Because it's an inverter, attempting to change the voltage level on pins 14/15 will cause the mosfets to oppose it. While it's doing the auto bias trick, both mosfets are conducting somewhat, and might have effective channel resistance maybe 300-500 ohm. Even fully on, these mosfets might only get down to 80-100ohm. So it isn't a "hard" correction to signal voltage and enough signal will get through. Other inverter "tube sound" schemes deliberately attenuate the signal on the way out to get back closer to direct guitar level - this one probably doesn't have to.

Anyway ,that's how my own knowledge and logic fathoms it. Could be wrong, but I think the last page of the prior thread was tending the same way (and I've only just read it to avoid bias!).


thehallofshields

I've been experimenting with this. Connecting it as shown in the schematic just seems to kill my signal.

However, when I add some series resistance between the shorted Inverter and the Output of the second-stage (1k-50k is the useful range) it drops the Volume, and loads the signal in a way that removes some bassy saturation. It reminds me of switching from 'California' to 'British' on the GT2 if that is familiar to anyone.


anotherjim

"Connecting it as shown in the schematic just seems to kill my signal."....
In my theory, that's just what it ought to do, given it was a perfect inverter with zero output impedance -  it should attempt to clamp the signal at Vcc/2. They aren't perfect though so it shouldn't be a complete clamp-up. But, IIRC, some brands of 4000 series have mosfets with lower Ron than others - so could it be a brand difference?
Is the chip getting unusually hot or pulling the supply pin1 voltage really low?



thehallofshields

 Yes. This is what it was doing. The signal wasn't completely killed; about 95% attenuation.
Pin 1 was pretty low. 1k series Resistor was was dropping 9.4V (1Spot) to about 5.8V.
I kept checking for Heat. Didn't feel anything.
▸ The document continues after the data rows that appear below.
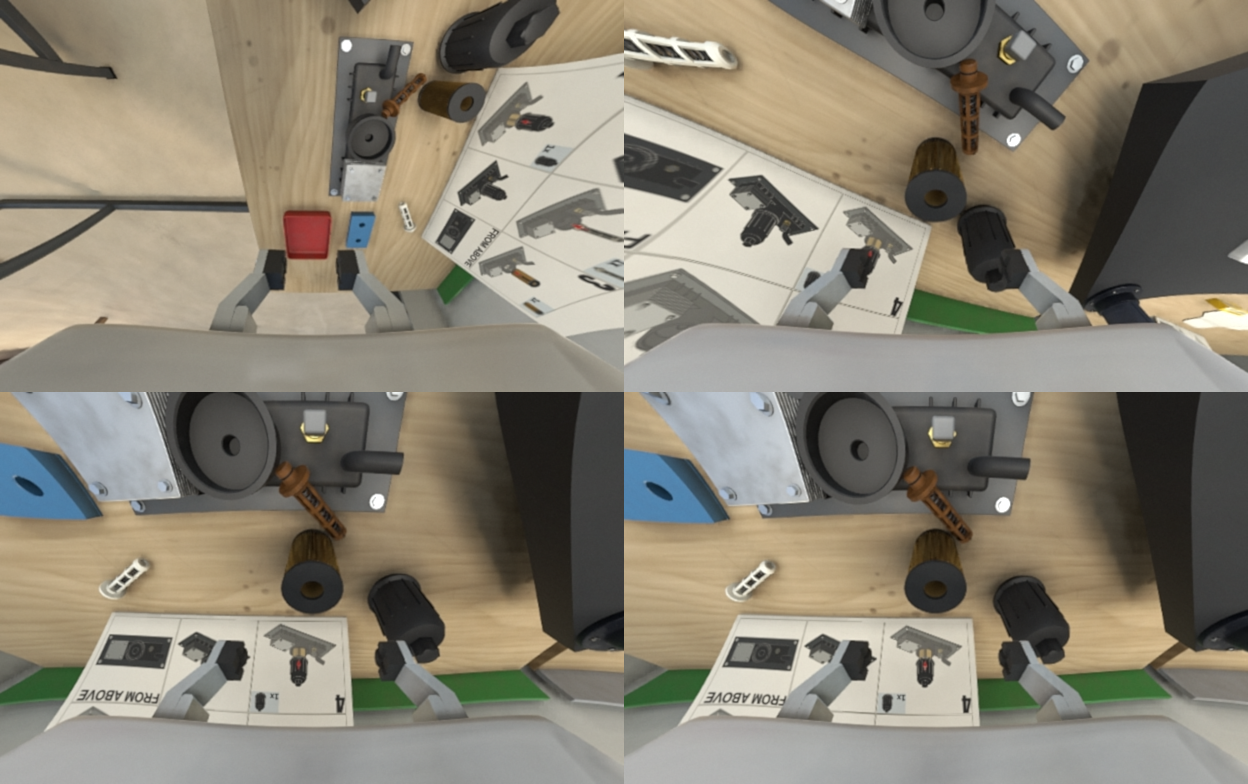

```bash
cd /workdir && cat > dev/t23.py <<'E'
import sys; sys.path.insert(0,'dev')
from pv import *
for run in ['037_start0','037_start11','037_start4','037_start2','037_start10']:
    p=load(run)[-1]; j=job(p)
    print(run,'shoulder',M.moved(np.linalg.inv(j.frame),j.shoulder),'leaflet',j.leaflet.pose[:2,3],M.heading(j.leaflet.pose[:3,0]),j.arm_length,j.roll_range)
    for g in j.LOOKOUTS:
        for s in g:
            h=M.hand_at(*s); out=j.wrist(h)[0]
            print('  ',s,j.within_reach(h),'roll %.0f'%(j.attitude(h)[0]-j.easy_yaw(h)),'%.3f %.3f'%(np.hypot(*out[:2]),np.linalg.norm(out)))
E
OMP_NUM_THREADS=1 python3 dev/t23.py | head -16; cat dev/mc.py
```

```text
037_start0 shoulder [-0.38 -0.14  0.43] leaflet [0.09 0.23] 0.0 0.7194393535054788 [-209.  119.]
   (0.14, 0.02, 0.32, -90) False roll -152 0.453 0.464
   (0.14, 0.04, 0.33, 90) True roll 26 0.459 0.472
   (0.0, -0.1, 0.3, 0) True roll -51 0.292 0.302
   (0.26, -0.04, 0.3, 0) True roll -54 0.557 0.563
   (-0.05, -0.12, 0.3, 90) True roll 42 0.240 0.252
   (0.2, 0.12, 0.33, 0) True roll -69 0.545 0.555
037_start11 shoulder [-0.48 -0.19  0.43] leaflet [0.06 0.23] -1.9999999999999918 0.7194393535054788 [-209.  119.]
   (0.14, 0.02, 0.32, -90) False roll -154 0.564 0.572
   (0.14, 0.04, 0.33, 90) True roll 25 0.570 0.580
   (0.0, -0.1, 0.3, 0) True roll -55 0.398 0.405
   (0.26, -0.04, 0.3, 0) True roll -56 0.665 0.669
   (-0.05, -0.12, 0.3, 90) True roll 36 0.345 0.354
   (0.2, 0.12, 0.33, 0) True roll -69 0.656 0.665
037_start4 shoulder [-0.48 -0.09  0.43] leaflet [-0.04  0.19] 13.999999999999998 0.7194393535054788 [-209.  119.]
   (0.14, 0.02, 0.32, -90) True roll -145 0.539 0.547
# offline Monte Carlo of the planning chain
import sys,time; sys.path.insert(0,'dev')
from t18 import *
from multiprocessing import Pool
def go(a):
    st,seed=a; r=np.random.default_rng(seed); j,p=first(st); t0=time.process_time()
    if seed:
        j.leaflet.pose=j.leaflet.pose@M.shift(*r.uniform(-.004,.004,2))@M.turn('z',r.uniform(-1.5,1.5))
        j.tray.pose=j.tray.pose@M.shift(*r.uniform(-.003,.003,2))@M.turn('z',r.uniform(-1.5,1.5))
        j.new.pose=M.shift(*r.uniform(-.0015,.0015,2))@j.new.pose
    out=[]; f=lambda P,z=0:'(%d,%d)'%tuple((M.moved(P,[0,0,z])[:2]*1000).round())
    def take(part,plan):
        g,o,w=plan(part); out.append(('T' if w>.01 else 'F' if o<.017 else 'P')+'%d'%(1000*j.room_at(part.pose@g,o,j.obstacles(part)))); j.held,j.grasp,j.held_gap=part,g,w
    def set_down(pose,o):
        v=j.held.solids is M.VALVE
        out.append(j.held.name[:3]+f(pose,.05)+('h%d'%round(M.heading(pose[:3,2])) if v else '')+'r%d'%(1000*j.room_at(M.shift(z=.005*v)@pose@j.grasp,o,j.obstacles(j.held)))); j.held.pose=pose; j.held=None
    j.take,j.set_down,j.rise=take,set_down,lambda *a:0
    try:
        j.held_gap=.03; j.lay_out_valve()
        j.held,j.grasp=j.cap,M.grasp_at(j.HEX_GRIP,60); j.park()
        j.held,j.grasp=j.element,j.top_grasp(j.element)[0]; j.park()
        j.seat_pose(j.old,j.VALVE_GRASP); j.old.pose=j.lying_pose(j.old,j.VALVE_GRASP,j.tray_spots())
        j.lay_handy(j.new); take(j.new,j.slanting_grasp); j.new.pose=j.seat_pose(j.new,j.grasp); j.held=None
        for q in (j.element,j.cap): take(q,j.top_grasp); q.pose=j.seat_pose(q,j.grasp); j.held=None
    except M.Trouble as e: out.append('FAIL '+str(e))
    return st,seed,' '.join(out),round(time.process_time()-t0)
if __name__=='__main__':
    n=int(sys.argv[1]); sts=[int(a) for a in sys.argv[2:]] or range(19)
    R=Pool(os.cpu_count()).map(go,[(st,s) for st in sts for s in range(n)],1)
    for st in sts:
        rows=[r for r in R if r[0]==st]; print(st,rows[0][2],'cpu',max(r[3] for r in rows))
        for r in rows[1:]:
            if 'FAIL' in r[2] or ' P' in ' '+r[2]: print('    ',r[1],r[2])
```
Adding a 1k-50k Resistor between the Shorted Inverter and the signal creates some nice cleanup. A little less saturated, a little less fizzy, a little more transparent.
But I can't say whether or not the CMOS Inverter creates a unique loading characteristic. Maybe a R-C Load could accomplish the same result more efficiently. - I just don't know.

Is there anything you guys would like me to test while I have this bread-boarded?